Live win-probability forecasts are now ubiquitous in sports broadcasts, and retrospective commentary often cites the largest win probability attained by a team that ultimately loses as evidence of a "collapse." Interpreting such extrema requires a reference distribution under correct specification. Modeling the forecast sequence as the Doob martingale of conditional win probabilities for a binary terminal outcome, we derive sharp distributional laws for its path maximum, including the conditional law given an eventual loss. In discrete time, we quantify explicit correction terms (last-step crossings and overshoots); under continuous-path regularity these corrections disappear, yielding exact identities.

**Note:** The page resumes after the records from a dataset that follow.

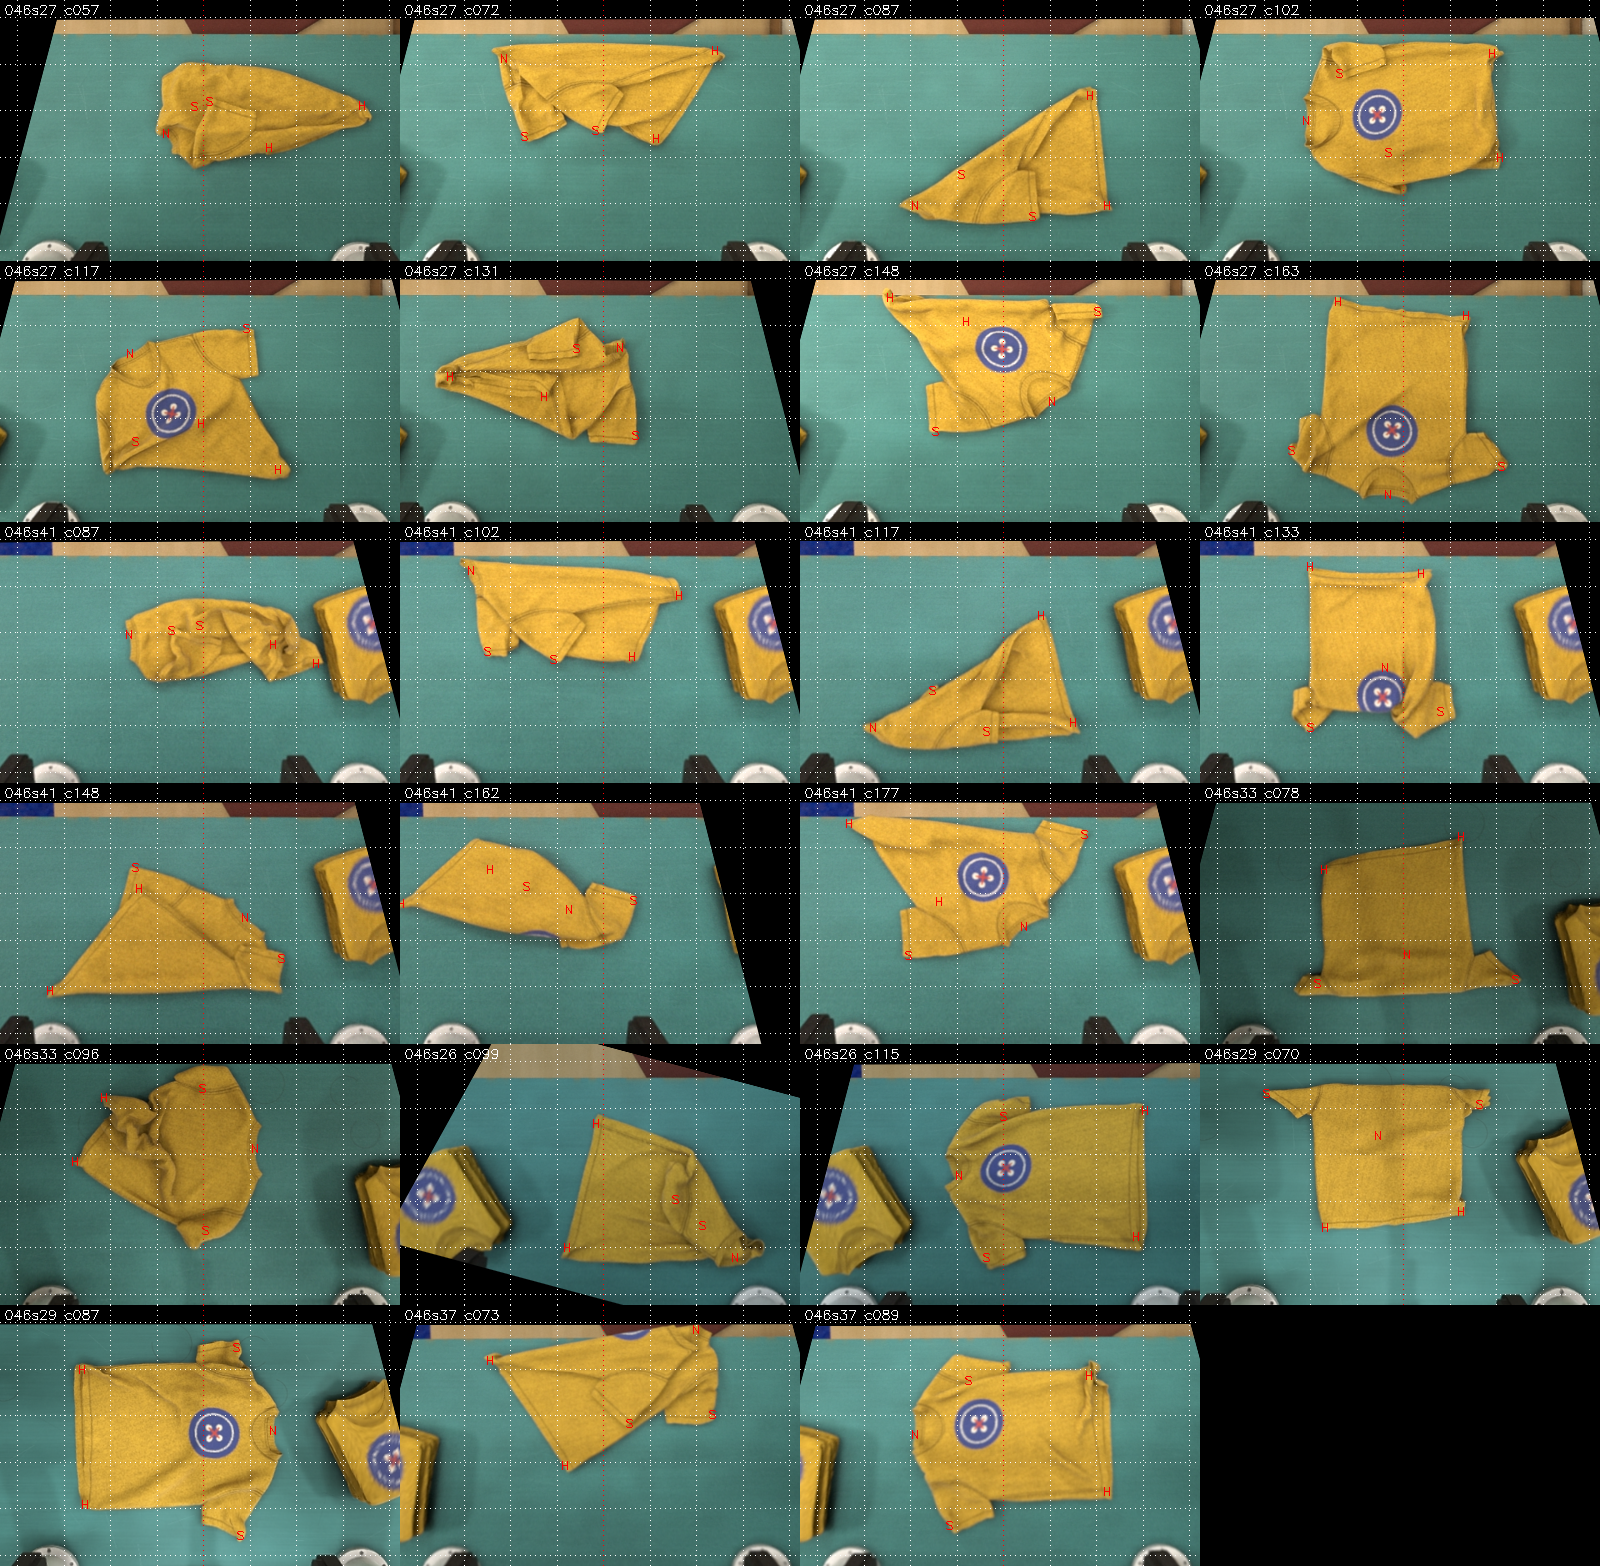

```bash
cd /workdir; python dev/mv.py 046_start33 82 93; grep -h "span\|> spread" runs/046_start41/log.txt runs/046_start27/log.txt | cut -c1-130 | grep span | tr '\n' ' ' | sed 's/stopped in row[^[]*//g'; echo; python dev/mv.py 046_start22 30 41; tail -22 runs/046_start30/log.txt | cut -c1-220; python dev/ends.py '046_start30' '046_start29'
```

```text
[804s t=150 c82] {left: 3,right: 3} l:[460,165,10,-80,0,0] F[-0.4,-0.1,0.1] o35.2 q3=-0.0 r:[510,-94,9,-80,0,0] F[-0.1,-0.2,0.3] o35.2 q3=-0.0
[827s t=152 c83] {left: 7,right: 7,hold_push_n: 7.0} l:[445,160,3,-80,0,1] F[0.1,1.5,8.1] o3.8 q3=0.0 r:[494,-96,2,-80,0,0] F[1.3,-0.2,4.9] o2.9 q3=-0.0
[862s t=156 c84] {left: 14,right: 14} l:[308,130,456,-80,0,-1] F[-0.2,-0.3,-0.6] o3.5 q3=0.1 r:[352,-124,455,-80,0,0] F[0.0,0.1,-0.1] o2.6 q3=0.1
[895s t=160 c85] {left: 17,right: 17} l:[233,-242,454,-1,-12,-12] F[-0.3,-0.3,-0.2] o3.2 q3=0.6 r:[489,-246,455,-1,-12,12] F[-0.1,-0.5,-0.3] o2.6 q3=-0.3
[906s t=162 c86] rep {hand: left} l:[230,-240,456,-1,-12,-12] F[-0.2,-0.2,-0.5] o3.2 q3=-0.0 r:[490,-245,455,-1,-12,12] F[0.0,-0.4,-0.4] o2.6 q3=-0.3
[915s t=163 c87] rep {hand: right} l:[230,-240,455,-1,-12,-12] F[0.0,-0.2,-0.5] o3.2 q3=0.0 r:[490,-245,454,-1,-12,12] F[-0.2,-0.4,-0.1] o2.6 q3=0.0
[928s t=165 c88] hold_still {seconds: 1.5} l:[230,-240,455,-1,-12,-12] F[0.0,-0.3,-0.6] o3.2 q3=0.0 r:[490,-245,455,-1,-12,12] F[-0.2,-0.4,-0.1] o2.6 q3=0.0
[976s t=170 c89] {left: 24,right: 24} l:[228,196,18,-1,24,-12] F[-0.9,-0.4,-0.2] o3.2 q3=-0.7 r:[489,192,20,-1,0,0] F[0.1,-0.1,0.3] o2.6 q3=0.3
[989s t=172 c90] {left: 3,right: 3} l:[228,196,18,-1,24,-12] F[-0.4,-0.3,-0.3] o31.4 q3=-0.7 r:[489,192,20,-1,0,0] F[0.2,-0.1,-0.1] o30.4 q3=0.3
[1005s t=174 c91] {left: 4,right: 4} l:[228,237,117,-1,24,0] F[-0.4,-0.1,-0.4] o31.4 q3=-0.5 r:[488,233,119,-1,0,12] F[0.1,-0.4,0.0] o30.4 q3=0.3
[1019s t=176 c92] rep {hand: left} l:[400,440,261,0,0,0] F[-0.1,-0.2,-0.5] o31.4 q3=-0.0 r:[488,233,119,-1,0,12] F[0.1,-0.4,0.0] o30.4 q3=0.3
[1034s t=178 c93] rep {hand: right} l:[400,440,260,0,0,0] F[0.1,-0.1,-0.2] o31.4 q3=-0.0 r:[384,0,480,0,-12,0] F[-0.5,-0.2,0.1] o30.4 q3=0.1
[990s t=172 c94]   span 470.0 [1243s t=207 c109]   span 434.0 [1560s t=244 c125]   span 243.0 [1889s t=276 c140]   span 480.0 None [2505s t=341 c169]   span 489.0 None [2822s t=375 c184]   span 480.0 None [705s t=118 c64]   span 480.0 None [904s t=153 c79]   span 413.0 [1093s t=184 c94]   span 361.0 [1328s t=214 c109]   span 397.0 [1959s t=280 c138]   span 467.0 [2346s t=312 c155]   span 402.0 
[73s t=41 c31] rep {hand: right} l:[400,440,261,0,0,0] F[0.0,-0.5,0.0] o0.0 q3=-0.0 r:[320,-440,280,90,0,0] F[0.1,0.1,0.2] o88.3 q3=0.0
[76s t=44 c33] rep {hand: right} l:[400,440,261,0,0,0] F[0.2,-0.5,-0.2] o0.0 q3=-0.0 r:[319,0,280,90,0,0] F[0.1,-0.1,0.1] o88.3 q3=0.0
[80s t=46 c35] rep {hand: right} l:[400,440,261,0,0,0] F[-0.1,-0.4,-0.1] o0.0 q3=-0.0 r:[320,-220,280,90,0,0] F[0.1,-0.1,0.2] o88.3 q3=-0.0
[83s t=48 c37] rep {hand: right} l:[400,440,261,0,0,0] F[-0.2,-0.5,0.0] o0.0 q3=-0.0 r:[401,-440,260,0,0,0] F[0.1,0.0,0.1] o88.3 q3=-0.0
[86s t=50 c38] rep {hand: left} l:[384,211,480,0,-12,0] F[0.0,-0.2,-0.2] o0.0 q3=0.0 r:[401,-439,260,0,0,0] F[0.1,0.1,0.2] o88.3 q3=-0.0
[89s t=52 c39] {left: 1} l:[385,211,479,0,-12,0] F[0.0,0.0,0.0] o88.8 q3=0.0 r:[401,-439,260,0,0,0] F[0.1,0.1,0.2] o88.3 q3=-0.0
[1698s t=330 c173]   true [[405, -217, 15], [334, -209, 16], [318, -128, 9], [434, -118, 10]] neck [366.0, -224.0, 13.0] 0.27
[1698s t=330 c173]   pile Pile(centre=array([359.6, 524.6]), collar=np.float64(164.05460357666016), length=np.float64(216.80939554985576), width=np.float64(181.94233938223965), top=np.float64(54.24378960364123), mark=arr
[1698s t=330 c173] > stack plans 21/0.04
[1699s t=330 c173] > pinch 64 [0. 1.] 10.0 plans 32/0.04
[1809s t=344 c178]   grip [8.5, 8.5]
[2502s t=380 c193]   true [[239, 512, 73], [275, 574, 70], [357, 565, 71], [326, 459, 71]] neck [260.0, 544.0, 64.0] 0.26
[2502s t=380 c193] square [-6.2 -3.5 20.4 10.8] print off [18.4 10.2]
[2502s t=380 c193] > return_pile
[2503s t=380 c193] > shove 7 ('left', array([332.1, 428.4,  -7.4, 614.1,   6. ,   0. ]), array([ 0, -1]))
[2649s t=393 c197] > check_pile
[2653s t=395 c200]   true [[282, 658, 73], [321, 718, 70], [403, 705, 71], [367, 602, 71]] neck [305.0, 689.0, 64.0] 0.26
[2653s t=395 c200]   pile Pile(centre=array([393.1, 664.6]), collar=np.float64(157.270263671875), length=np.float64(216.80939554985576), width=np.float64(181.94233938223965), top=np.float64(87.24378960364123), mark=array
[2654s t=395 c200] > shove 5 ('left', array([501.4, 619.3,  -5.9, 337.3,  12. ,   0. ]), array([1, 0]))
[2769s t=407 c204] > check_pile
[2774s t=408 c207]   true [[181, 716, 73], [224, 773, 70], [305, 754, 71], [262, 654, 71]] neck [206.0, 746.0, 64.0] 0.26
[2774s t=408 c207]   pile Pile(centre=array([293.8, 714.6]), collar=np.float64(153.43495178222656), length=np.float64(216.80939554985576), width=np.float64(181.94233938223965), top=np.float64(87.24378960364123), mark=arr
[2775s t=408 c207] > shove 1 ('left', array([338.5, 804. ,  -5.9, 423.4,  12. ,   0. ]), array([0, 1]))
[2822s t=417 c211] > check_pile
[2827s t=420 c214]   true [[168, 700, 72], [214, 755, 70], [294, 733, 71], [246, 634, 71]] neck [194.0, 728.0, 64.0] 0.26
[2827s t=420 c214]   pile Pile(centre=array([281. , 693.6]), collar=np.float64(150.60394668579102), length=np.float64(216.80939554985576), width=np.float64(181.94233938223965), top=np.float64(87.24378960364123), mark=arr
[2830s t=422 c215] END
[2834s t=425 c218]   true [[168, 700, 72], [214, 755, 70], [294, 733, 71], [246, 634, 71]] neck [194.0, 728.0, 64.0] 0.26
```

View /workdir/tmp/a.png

We further obtain closed-form distributions for two extensions: the maximal win probability attained by the eventual loser in a two-player game and the minimal win probability attained by the eventual winner in an n-player game. The resulting formulas furnish practical benchmarks for diagnosing sequential forecast calibration.

翻译：实时胜率预测如今在体育转播中已无处不在，而回顾性评论常引用最终输球一方曾达到的最大胜率作为“崩盘”的证据。解释此类极值需要在正确设定下建立参考分布。通过将预测序列建模为二元终局结果条件胜率的Doob鞅，我们推导了其路径最大值的尖锐分布律，包括给定最终输球条件下的条件律。在离散时间情形中，我们量化了显式修正项（最后一步穿越与超调）；在连续路径正则性条件下这些修正项消失，得到精确恒等式。我们进一步获得两个扩展问题的闭式分布：双人游戏中最终输家曾达到的最大胜率，以及n人游戏中最终赢家曾达到的最小胜率。所得公式为诊断序列预测校准提供了实用基准。